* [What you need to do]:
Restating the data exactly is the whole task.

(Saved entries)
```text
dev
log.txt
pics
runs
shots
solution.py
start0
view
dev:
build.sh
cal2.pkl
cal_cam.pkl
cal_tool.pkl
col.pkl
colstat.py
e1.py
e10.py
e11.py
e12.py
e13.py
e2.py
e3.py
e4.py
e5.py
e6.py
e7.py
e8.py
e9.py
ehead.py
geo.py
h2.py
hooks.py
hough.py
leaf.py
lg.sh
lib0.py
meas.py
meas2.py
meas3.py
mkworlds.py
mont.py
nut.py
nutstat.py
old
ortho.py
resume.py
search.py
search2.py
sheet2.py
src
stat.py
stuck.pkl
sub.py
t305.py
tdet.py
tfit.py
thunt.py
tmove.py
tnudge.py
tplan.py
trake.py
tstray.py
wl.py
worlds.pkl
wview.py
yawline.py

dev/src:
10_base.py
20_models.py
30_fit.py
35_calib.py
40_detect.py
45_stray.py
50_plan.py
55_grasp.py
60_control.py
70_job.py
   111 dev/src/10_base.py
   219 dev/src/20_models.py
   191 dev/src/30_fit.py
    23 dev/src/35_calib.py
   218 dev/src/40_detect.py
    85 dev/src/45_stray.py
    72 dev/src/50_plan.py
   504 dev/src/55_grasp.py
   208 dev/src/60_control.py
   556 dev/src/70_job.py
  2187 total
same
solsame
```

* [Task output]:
```text
dev
log.txt
pics
runs
shots
solution.py
start0
view
dev:
build.sh
cal2.pkl
cal_cam.pkl
cal_tool.pkl
col.pkl
colstat.py
e1.py
e10.py
e11.py
e12.py
e13.py
e2.py
e3.py
e4.py
e5.py
e6.py
e7.py
e8.py
e9.py
ehead.py
geo.py
h2.py
hooks.py
hough.py
leaf.py
lg.sh
lib0.py
meas.py
meas2.py
meas3.py
mkworlds.py
mont.py
nut.py
nutstat.py
old
ortho.py
resume.py
search.py
search2.py
sheet2.py
src
stat.py
stuck.pkl
sub.py
t305.py
tdet.py
tfit.py
thunt.py
tmove.py
tnudge.py
tplan.py
trake.py
tstray.py
wl.py
worlds.pkl
wview.py
yawline.py

dev/src:
10_base.py
20_models.py
30_fit.py
35_calib.py
40_detect.py
45_stray.py
50_plan.py
55_grasp.py
60_control.py
70_job.py
   111 dev/src/10_base.py
   219 dev/src/20_models.py
   191 dev/src/30_fit.py
    23 dev/src/35_calib.py
   218 dev/src/40_detect.py
    85 dev/src/45_stray.py
    72 dev/src/50_plan.py
   504 dev/src/55_grasp.py
   208 dev/src/60_control.py
   556 dev/src/70_job.py
  2187 total
same
solsame
```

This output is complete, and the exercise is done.